Sunday, April 22, 2012

"He Himself is the propitiation (ἱλασμός) for our sins"

"unless we are mistaken, by [ἱλάσκομαι] is expressed in profane literature the action of man on divinity [(actio hominis in divinitatem)], whereas by this word in the O[ld] T[estament] (the LXX) is understood the action of Divinity on man (whether direct or via a mediating priest) [(actio Divinitatis in hominem (sive directa sive mediante sacerdote))].  Here the talk is of the annihilation of sin; there of the propitiation of divinity, of the placation of wrath."

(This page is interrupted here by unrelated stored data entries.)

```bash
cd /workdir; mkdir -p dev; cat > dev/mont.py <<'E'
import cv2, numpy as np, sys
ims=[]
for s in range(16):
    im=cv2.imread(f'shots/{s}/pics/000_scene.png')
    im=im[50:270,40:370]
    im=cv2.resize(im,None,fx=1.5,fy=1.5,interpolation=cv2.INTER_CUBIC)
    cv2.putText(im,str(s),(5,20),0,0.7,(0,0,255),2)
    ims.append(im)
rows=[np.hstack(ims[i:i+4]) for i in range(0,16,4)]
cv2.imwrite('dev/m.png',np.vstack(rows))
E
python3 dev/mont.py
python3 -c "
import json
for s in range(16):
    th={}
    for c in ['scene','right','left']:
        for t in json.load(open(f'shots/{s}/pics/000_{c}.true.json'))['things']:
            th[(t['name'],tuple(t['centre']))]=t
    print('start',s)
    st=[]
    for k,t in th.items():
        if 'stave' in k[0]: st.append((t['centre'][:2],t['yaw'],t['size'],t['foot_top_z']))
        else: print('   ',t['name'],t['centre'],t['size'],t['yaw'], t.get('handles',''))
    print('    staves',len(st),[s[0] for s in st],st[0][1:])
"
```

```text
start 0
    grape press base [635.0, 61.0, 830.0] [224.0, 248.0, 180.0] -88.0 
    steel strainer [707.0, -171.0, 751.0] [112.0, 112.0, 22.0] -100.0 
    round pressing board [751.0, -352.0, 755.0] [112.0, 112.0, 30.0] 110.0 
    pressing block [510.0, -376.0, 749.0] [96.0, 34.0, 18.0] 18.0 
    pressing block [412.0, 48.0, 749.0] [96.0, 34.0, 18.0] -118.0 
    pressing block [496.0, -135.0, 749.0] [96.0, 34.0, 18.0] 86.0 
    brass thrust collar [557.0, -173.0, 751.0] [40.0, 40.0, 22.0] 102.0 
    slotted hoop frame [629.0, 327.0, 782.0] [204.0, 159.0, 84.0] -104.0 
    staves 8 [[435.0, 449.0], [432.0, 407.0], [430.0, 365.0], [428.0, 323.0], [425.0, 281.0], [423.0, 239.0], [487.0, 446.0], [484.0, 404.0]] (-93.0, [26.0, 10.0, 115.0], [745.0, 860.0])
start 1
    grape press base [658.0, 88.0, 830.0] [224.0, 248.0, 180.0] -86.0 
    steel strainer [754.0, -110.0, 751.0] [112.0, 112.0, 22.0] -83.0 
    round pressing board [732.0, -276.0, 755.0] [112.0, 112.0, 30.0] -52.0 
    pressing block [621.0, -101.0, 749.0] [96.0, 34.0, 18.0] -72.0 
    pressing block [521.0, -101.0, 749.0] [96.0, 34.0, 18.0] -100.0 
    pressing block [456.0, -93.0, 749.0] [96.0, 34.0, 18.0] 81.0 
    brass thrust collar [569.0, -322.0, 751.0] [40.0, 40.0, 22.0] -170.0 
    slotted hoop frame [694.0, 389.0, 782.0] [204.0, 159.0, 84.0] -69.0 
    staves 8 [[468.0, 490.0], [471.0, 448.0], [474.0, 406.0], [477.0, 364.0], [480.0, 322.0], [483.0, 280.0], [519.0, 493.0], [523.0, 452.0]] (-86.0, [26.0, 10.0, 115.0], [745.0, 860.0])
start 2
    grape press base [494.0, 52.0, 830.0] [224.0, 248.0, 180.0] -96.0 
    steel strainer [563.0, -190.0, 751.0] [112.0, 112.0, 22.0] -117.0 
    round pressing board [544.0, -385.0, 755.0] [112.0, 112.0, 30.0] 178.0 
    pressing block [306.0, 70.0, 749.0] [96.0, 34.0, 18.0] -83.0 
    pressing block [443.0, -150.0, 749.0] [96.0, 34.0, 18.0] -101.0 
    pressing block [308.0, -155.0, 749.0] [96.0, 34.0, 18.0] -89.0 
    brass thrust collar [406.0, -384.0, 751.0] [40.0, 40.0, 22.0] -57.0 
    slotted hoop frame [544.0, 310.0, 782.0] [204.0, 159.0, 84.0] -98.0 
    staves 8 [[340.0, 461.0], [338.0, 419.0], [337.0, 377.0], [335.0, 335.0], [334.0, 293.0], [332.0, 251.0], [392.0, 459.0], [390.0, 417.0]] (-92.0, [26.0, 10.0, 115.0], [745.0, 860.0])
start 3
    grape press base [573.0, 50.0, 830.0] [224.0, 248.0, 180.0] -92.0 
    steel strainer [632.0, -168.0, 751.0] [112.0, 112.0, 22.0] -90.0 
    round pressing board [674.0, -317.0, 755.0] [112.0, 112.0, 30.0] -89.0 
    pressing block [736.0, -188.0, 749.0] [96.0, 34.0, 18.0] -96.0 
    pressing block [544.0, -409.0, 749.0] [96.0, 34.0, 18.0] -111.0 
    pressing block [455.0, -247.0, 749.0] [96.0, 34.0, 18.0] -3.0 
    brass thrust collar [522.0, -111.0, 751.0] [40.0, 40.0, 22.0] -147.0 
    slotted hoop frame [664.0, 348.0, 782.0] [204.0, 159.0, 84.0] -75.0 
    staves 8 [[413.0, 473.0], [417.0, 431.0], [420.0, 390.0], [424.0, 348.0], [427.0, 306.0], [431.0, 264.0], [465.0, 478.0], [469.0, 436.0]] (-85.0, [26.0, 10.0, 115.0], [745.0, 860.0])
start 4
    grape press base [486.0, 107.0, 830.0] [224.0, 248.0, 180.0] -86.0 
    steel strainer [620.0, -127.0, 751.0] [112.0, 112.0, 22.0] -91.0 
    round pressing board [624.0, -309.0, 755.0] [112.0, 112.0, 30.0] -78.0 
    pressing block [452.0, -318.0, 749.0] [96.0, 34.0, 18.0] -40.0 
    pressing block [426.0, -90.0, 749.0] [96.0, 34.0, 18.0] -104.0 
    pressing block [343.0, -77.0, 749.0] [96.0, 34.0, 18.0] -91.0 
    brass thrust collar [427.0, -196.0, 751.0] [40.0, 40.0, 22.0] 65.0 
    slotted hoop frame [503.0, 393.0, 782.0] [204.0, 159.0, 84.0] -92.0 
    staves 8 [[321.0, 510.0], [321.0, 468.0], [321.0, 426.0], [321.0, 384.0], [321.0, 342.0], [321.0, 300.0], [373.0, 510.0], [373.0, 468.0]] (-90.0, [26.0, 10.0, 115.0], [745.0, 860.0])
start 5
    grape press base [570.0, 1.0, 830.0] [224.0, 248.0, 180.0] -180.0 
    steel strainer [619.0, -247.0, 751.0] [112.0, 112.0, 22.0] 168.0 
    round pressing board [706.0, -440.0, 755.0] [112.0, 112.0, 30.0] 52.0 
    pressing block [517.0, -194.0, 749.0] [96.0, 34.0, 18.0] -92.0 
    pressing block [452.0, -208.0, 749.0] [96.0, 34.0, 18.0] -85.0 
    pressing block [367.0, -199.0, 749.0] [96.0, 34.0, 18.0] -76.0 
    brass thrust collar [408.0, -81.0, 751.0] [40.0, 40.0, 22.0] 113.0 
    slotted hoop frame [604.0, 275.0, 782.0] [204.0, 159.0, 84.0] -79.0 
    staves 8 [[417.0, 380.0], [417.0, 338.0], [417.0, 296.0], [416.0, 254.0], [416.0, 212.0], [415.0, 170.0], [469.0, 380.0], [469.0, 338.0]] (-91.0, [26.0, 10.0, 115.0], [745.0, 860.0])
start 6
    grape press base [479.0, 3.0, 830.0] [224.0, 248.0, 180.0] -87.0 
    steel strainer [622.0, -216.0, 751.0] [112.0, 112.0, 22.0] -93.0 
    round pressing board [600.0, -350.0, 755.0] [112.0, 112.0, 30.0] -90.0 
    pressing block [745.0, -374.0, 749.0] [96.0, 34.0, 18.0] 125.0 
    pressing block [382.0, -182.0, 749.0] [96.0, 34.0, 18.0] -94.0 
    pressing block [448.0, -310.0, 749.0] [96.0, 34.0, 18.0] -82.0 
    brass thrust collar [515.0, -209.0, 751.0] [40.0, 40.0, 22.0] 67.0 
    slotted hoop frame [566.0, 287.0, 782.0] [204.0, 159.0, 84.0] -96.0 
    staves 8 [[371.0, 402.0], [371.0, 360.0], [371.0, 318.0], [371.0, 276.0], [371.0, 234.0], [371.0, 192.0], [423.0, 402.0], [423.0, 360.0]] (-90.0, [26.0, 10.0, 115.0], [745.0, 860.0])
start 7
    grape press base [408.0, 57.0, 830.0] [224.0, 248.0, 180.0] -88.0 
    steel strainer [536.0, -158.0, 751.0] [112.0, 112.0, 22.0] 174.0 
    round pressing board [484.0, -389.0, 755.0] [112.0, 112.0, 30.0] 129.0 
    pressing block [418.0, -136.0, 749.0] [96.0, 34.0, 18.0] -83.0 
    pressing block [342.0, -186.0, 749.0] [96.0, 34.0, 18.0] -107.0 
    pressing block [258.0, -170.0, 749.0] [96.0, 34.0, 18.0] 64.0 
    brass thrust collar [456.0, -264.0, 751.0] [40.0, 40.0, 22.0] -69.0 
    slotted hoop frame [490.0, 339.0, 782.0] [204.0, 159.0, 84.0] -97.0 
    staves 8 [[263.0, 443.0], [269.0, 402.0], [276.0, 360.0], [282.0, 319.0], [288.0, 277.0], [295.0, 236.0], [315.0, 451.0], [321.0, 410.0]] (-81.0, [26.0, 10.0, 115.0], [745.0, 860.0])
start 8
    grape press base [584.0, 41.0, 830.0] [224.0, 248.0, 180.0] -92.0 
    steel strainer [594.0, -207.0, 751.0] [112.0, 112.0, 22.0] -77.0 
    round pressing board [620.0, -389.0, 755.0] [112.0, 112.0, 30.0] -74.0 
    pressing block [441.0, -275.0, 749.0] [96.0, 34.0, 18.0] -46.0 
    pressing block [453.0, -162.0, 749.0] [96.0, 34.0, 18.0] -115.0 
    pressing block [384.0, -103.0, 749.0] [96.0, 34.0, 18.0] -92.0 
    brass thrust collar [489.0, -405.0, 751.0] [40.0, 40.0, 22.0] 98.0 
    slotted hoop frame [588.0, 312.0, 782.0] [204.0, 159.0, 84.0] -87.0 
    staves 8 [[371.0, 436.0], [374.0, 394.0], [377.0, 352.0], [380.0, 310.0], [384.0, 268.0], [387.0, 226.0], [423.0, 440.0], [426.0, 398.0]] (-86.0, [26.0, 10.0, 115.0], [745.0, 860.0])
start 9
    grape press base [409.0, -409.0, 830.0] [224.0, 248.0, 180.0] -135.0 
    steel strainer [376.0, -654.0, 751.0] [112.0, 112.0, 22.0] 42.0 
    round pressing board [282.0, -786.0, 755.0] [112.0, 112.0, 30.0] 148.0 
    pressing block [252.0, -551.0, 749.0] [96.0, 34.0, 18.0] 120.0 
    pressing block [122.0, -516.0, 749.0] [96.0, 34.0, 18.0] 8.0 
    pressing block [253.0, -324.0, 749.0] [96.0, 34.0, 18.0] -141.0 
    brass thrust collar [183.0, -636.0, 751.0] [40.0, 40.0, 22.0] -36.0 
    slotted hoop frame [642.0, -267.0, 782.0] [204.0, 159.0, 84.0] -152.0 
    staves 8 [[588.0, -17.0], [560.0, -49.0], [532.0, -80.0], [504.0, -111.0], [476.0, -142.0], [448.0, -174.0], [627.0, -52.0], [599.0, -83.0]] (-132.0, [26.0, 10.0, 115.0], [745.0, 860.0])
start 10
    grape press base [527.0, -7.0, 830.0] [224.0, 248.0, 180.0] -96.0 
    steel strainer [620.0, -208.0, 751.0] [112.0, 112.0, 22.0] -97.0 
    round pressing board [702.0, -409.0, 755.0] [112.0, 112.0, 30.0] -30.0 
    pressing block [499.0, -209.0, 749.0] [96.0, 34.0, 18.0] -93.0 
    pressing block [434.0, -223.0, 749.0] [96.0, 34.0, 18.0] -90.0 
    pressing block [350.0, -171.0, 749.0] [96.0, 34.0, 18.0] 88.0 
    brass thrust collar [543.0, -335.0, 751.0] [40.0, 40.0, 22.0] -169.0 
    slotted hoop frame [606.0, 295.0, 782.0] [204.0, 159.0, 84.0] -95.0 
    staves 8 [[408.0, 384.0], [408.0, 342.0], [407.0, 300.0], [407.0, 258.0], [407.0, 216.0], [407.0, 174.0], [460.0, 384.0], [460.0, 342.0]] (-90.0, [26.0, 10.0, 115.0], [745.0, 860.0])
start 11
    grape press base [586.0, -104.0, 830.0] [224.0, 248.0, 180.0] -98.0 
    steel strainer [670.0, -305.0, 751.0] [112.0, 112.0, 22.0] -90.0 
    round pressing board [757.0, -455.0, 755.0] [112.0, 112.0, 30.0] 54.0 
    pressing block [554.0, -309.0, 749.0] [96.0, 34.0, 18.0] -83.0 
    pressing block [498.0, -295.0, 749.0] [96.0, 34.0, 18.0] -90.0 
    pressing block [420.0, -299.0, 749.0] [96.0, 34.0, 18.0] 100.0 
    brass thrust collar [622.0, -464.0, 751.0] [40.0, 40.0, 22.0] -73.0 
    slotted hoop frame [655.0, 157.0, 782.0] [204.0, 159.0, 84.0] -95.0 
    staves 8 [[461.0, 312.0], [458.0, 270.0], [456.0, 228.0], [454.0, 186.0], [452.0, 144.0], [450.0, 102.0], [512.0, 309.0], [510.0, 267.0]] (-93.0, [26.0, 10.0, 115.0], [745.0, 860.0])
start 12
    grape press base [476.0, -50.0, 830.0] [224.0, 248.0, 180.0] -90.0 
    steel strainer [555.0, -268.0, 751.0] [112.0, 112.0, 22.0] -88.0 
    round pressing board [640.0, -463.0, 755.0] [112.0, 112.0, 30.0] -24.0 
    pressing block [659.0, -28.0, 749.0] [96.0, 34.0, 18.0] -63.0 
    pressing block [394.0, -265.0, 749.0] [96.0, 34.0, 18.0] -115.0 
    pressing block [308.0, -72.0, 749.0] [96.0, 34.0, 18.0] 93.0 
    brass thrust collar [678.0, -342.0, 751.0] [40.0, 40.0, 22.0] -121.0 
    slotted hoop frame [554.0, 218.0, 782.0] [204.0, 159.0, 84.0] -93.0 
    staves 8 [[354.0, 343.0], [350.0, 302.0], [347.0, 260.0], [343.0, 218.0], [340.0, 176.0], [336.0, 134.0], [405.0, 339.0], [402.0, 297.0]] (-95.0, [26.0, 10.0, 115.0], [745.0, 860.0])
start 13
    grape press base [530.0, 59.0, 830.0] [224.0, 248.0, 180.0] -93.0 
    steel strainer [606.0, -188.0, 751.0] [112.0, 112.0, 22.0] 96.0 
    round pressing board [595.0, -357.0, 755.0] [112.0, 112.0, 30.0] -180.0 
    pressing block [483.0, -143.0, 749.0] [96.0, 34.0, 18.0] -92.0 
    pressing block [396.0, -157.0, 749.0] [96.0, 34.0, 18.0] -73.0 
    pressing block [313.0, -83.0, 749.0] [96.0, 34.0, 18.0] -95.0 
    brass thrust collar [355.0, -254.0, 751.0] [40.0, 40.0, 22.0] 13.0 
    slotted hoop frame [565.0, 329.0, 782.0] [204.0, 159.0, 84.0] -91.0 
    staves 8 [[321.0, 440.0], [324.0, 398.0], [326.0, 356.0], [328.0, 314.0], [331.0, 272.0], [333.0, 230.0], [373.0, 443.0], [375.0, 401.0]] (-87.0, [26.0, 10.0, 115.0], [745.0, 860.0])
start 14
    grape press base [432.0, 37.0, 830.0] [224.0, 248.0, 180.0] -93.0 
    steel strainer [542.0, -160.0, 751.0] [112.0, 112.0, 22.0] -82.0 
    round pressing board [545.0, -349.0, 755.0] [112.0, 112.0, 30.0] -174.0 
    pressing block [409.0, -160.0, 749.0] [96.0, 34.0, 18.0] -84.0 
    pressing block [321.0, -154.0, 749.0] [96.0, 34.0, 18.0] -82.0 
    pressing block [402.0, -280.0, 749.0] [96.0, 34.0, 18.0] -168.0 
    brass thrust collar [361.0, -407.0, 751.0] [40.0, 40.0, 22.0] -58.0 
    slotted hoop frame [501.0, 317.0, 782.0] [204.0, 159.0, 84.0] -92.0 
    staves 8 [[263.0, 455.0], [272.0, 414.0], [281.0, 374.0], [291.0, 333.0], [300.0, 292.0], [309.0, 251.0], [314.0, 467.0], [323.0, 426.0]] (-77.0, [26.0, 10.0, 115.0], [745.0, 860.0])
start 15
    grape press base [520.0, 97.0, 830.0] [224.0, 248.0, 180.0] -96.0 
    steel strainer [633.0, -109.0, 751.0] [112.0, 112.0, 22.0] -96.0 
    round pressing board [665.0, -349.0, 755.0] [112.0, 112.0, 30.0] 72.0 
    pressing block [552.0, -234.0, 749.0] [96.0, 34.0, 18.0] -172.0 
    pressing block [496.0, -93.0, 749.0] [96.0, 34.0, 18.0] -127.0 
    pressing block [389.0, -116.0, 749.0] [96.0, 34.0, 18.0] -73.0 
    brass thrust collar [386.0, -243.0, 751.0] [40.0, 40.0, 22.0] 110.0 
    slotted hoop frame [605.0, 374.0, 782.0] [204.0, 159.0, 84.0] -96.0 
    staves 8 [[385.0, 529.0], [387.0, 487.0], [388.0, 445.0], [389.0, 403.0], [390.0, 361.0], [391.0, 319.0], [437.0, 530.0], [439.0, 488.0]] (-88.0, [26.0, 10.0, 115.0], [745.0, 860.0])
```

     L. Moraldi, "Sensus vocus ἱλαστήριον in Rom. 3,25," Verbum Domini 26 (1948):  272 (257-276), as quoted by Léopold Sabourin, S.J., in his "Le bouc émissaire, figure du Christ?," Sciences écclesiastiques 11 (1959):  64n85 (45-79).  Thus, in the Comm. in Lev. of Dionysius the Carthusian we have an application of "penal substitution . . . to the sacrifice of the Old Testament.  The sacrifices of animals are not, above all, for Dionysius, the symbolic expression of death to sin on the part of the one who offers them or a figure of the true sacrifice to come; their immolation has a sense in itself [(un sens en elle-même)]:  the beasts, by their sufferings, satisfy [(satisfont à, give satisfaction to)] the justice of God" (Sabourin, 65).
     Sabourin is not, I think, complimenting Dionysius here.